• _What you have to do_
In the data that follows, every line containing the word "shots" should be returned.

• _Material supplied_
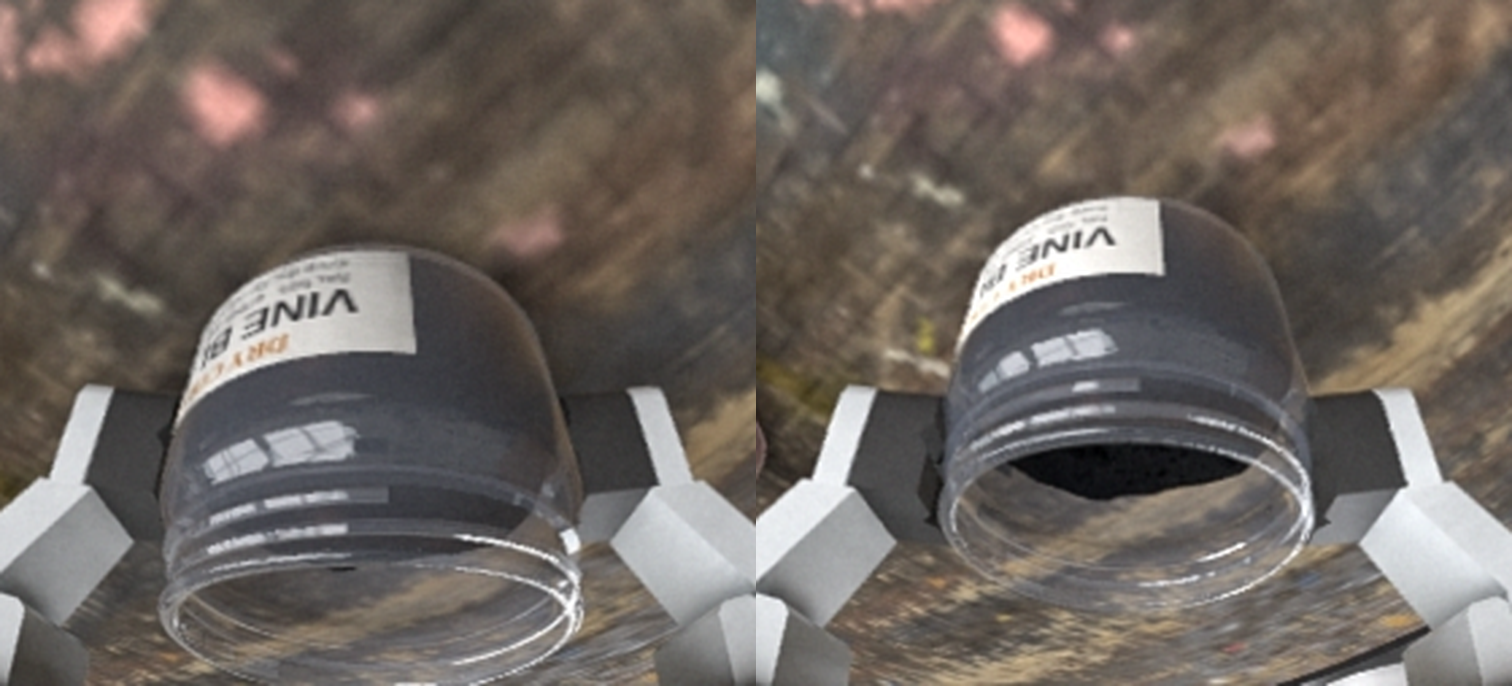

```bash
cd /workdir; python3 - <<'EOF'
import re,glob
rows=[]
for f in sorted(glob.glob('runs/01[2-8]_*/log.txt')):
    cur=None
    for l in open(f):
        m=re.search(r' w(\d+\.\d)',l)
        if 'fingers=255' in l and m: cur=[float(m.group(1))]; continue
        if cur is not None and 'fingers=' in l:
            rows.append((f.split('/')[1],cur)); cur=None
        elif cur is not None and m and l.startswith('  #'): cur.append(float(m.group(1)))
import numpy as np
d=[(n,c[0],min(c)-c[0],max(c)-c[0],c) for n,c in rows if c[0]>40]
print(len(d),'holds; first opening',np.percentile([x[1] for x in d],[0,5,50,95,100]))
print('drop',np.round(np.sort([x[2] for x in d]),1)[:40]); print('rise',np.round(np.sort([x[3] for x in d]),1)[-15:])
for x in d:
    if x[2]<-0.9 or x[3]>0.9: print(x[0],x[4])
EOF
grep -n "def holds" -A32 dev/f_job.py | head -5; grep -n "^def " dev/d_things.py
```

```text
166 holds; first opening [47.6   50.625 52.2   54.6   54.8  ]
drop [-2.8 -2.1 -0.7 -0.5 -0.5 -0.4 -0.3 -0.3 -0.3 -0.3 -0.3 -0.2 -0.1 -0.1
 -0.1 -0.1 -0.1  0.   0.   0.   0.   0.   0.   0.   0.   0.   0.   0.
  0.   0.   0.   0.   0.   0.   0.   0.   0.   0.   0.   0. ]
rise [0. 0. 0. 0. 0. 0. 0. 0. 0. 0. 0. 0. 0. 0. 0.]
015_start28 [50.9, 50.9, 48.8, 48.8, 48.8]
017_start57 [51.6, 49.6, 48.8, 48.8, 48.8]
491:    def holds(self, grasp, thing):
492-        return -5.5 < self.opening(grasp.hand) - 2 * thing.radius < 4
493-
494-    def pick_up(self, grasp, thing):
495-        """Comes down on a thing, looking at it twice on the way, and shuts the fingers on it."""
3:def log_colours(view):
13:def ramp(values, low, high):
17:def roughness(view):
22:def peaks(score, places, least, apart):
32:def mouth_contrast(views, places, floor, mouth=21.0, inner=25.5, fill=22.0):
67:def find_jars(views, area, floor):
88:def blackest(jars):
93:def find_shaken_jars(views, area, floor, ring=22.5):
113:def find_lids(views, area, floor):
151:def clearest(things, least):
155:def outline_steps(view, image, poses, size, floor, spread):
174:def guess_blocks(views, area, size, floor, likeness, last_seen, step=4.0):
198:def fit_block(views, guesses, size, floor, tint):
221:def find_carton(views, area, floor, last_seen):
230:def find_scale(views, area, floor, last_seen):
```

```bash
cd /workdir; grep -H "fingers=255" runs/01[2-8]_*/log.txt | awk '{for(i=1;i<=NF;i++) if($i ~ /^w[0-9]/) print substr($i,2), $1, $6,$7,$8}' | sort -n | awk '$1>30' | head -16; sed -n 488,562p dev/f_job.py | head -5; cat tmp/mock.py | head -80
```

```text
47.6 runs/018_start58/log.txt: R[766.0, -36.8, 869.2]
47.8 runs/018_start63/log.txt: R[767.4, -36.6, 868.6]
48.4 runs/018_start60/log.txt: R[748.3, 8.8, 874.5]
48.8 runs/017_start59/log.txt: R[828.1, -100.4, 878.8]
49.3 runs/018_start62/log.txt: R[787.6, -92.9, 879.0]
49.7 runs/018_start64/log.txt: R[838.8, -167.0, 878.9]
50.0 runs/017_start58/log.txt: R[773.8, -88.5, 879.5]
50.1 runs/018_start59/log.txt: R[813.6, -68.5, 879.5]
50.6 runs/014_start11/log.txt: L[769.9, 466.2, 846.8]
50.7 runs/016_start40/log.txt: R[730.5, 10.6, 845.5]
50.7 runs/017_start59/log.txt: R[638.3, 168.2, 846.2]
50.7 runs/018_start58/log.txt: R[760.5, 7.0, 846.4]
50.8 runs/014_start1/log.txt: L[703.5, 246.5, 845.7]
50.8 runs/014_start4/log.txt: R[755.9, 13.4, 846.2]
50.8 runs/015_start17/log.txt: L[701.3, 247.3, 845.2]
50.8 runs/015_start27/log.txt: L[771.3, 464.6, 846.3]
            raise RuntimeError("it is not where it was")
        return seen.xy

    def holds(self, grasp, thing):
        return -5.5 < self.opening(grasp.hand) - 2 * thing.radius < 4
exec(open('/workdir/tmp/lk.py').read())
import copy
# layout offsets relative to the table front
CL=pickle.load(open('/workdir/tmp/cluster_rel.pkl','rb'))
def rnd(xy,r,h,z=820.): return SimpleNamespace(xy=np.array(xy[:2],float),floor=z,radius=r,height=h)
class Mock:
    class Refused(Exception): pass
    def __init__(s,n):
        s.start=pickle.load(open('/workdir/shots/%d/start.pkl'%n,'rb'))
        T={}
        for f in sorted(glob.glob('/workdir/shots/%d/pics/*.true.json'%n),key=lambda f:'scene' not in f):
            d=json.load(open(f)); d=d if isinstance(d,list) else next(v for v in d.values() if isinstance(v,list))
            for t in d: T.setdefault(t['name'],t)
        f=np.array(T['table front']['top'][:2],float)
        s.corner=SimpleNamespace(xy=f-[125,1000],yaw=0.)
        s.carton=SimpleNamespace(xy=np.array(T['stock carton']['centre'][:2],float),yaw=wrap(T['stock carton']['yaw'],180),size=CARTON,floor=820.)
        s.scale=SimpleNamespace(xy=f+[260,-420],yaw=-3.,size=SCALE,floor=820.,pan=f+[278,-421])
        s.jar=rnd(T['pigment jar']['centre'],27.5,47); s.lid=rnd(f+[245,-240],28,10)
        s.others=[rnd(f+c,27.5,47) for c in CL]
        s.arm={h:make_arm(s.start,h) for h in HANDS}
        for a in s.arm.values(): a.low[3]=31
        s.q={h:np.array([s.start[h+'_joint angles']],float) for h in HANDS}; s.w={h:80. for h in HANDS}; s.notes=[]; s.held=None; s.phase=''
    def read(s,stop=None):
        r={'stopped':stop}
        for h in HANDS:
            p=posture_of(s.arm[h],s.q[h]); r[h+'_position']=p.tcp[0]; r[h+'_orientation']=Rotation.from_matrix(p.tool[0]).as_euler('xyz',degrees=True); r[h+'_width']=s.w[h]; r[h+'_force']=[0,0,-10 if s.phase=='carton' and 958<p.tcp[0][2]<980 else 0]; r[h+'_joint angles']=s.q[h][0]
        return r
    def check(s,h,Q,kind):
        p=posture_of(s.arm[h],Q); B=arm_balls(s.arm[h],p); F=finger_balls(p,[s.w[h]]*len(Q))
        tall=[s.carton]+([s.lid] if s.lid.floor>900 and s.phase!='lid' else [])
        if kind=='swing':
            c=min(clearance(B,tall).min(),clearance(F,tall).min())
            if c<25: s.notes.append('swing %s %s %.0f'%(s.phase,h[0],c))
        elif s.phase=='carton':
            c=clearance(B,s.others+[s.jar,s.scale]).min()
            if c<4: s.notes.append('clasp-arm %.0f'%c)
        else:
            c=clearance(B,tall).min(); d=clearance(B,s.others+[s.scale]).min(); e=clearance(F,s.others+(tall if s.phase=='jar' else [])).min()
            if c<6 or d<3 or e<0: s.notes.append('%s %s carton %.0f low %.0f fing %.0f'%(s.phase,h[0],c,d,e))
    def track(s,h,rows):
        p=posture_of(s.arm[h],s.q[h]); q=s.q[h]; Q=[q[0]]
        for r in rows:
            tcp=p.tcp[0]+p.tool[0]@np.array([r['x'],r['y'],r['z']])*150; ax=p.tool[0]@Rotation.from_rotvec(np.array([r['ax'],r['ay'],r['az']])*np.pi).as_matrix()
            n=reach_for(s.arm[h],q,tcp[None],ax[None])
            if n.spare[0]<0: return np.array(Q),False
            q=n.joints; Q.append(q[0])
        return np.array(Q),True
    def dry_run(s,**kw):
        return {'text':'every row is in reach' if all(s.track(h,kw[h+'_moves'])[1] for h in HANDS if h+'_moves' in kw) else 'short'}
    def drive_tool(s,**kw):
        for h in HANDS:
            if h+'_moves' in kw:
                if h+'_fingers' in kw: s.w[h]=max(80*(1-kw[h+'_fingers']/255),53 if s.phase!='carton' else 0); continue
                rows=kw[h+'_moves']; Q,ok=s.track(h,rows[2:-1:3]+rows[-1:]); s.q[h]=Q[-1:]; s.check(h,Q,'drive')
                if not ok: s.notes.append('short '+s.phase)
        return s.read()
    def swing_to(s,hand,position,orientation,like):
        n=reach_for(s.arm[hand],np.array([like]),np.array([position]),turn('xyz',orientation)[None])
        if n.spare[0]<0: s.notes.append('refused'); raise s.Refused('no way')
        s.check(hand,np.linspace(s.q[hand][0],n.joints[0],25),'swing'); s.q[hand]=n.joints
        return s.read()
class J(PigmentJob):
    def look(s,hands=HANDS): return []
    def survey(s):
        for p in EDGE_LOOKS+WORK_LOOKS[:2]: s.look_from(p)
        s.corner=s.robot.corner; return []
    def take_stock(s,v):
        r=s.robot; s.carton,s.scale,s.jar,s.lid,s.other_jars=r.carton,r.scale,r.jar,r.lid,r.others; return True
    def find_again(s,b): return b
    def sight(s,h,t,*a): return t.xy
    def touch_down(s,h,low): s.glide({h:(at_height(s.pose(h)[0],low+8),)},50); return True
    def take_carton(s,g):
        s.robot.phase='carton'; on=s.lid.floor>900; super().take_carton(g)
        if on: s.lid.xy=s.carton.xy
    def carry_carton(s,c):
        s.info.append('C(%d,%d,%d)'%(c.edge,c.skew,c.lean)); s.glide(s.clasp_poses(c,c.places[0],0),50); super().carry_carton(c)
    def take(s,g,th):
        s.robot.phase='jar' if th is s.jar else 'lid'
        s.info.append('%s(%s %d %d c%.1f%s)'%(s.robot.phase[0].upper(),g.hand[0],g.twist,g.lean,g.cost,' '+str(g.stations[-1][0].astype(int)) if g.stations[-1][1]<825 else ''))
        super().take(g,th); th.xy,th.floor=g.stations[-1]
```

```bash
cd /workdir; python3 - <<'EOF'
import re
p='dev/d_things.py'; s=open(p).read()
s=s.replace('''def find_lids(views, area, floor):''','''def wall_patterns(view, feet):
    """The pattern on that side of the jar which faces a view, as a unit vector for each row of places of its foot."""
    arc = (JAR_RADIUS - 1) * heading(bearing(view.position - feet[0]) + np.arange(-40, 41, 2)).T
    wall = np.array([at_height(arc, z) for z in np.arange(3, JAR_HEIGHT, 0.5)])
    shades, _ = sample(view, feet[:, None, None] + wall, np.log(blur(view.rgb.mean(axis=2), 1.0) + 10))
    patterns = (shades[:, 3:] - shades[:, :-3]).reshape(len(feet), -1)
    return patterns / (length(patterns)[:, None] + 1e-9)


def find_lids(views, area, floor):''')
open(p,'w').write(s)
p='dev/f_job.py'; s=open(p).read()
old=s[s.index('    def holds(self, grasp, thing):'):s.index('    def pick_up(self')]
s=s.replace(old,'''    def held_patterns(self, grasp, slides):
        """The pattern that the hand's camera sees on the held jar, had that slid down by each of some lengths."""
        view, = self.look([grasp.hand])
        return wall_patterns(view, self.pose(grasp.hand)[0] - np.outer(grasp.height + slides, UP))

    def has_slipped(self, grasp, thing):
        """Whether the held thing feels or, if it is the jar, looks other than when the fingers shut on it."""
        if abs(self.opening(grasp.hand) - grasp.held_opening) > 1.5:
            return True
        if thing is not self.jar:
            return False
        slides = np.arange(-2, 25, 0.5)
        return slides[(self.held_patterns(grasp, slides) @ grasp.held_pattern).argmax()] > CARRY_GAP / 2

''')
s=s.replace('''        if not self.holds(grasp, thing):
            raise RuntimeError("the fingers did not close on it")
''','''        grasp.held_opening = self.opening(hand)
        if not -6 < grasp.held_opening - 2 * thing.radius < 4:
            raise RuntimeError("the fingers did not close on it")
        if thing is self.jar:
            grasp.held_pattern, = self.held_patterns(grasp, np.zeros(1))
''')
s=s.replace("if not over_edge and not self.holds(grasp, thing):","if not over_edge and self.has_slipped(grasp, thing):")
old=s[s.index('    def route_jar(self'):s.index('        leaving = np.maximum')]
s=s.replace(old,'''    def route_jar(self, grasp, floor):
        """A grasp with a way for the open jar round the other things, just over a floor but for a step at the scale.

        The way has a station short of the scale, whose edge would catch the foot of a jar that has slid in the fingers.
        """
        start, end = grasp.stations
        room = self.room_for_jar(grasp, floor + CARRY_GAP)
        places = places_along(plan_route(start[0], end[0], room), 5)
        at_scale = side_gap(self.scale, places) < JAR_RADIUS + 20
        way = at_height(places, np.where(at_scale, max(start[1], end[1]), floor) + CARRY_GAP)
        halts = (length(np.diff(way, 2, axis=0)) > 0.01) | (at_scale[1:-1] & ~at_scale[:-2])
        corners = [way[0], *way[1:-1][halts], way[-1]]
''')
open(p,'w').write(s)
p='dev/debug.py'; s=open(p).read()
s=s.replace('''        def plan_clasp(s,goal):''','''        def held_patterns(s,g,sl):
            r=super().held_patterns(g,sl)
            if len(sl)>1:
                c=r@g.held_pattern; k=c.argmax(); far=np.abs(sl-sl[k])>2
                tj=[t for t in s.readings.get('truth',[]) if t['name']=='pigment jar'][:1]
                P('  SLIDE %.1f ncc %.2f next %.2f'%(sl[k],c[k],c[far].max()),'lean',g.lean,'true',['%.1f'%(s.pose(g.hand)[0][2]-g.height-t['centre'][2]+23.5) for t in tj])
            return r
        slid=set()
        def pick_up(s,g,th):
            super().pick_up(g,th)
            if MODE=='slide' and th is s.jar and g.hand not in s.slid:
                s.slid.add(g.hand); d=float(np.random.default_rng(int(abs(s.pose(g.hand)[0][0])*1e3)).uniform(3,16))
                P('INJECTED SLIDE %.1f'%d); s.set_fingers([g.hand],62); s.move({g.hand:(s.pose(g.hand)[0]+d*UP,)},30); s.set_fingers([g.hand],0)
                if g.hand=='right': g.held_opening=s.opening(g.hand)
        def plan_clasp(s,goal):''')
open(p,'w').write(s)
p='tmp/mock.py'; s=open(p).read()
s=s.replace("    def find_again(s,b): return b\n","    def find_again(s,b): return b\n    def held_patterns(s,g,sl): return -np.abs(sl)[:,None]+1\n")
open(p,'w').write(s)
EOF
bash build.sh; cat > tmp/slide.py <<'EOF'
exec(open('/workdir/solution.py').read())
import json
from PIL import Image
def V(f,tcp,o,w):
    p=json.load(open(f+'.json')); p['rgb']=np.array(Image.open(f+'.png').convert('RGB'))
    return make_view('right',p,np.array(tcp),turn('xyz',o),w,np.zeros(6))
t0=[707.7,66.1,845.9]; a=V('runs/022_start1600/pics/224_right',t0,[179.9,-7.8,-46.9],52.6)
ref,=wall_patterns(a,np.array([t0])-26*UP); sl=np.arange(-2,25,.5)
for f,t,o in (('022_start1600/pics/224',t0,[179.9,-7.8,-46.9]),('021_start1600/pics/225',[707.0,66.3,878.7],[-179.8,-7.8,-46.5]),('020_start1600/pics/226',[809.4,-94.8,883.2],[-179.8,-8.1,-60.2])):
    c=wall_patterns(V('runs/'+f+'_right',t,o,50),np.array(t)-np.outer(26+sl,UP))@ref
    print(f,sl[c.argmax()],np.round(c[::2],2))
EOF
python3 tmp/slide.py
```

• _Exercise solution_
        s.start=pickle.load(open('/workdir/shots/%d/start.pkl'%n,'rb'))
        for f in sorted(glob.glob('/workdir/shots/%d/pics/*.true.json'%n),key=lambda f:'scene' not in f):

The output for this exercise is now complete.